En este caso son fundamentales nuestras alianzas con nuestras dos universidades públicas con las que desarrollamos sendas Cátedras de Fomento del Espíritu Emprendedor junto a las que se llevan a cabo acciones de formación, inspiración o acompañamiento, con el objetivo de proyectar carreras vocacionales que culminen en proyectos de emprendimiento.
Además, otra línea de trabajo del área de Educación e Investigación es la de fomentar la materialización de becas en diversos ámbitos como, por ejemplo, los consolidados Premios de Investigación Biomédica, que cumplen diez ediciones con la vocación de fortalecer el tejido investigador de las islas y la generación de conocimiento. Pero que, además, resultan con proyectos de vanguardia que se trasladan a los servicios sociosanitarios de Canarias y mejoran la calidad de vida de los pacientes.

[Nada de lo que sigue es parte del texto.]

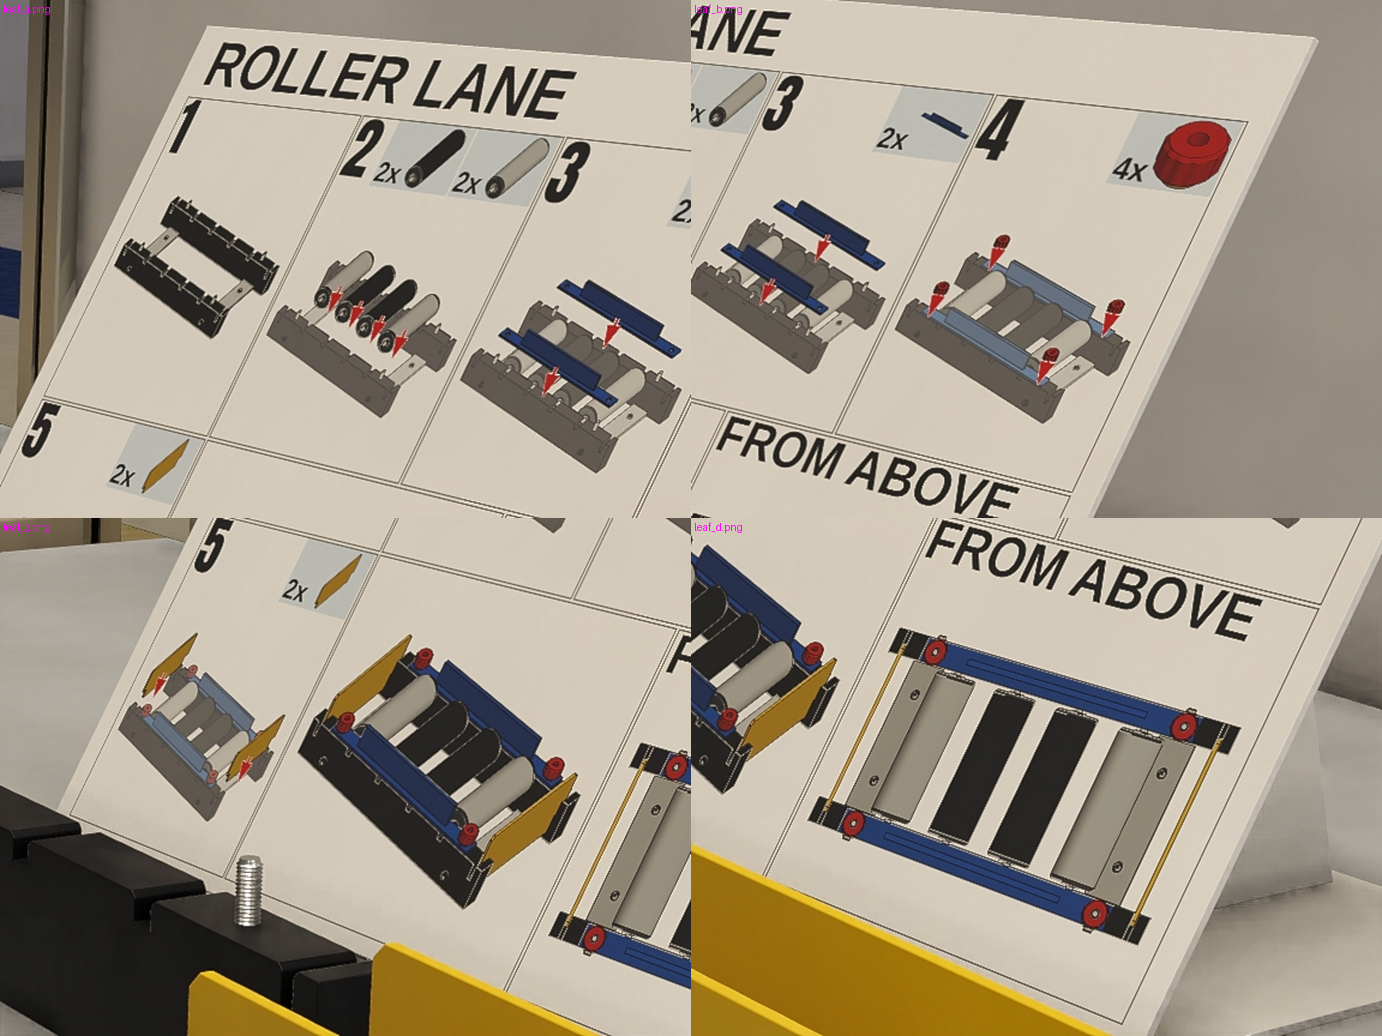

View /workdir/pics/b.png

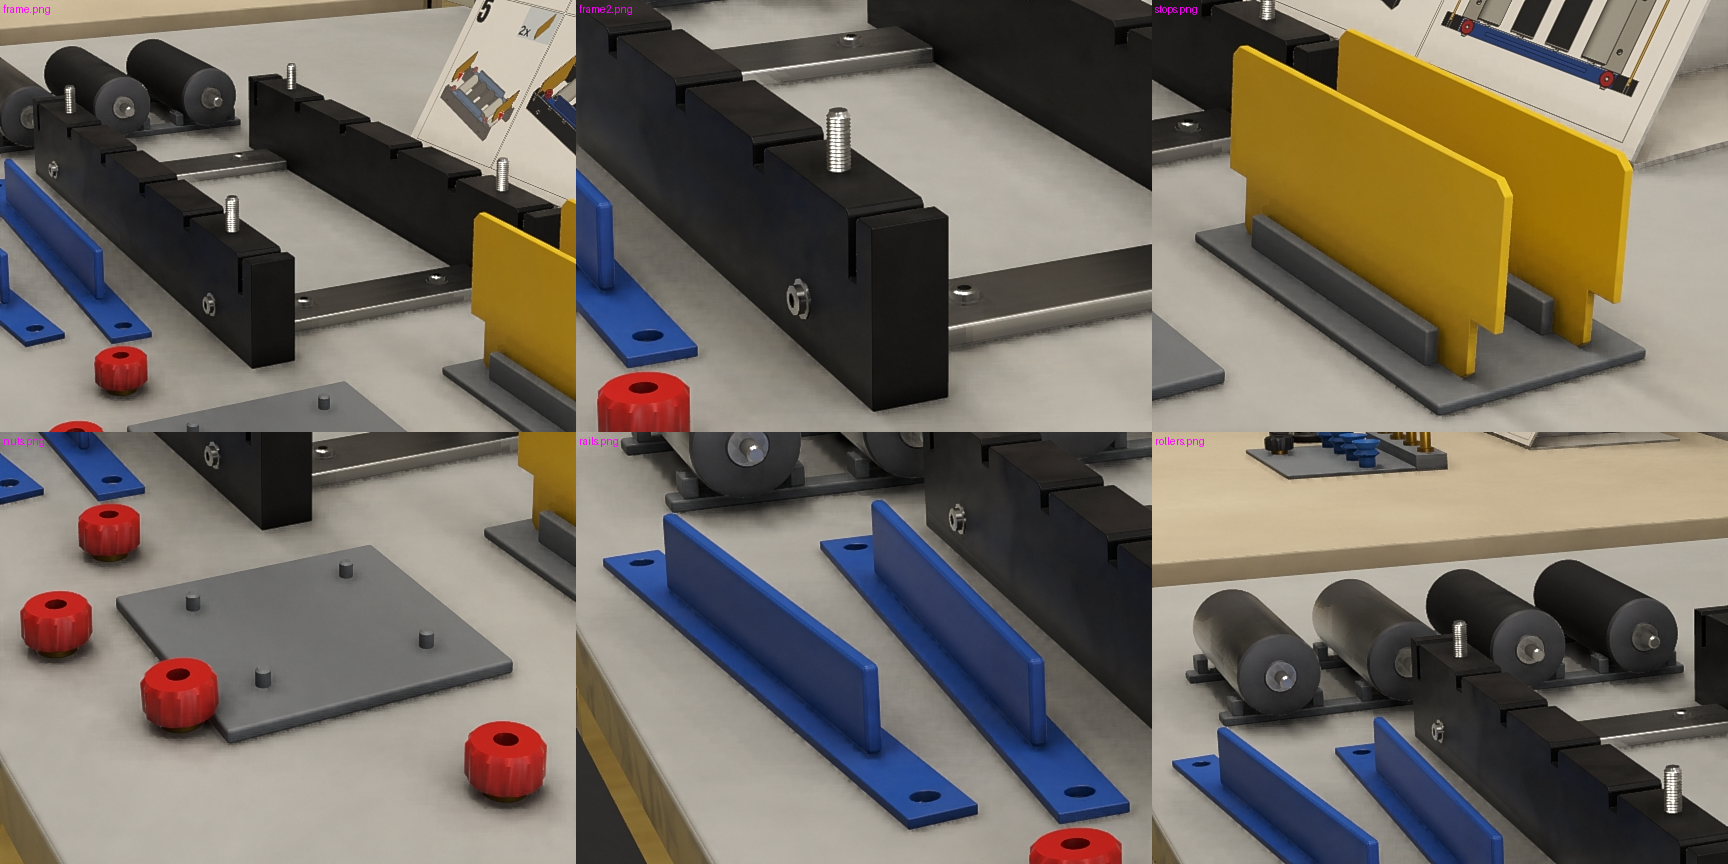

La colaboración entre entidades públicas, empresas y tercer sector está siendo clave para impulsar proyectos sociales de gran alcance. ¿Qué importancia tiene para Fundación DISA crear alianzas estratégicas con administraciones, ONG y colectivos sociales para multiplicar el impacto de sus iniciativas?
Es que, como dice el tan usado dicho: “juntos vamos más lejos”.
Las alianzas son determinantes para conseguir muchos de nuestros objetivos y no entendemos nuestra forma de trabajar sin ellas.
Fundación DISA ha conseguido conectar áreas tan distintas como cultura, investigación, deporte, medioambiente y acción social. ¿Cuál diría que es la clave para mantener una estrategia tan transversal sin perder de vista las verdaderas necesidades de la ciudadanía canaria?
Como decía al inicio, Es fundamental estar despierta. Muy atentas a lo que necesitan los colectivos para los que trabajamos, porque sus necesidades son cambiantes.
Para ser eficaces, debemos hacer un ejercicio de escucha permanente, lo que nos permite adaptar proyectos, idear nuevas, iniciativas, o incluso abandonar áreas de trabajo en las que ya no somos necesarios, o en las que hay nuevas entidades dando cobertura.
Para finalizar, mirando ya hacia 2026, ¿cuáles son los principales retos que se marca Fundación DISA en Canarias y en qué áreas quieren reforzar especialmente su impacto social durante los próximos años?
Con la mirada puesta en lo que nos queda en el 2026, nuestra voluntad es hacer crecer aquellos proyectos que siguen teniendo sentido y que están aportando soluciones reales a problemas de hoy. Eso quiere decir, que para el equipo de la Fundación DISA todo lo que tenga que ver con la infancia o la discapacidad es prioritario.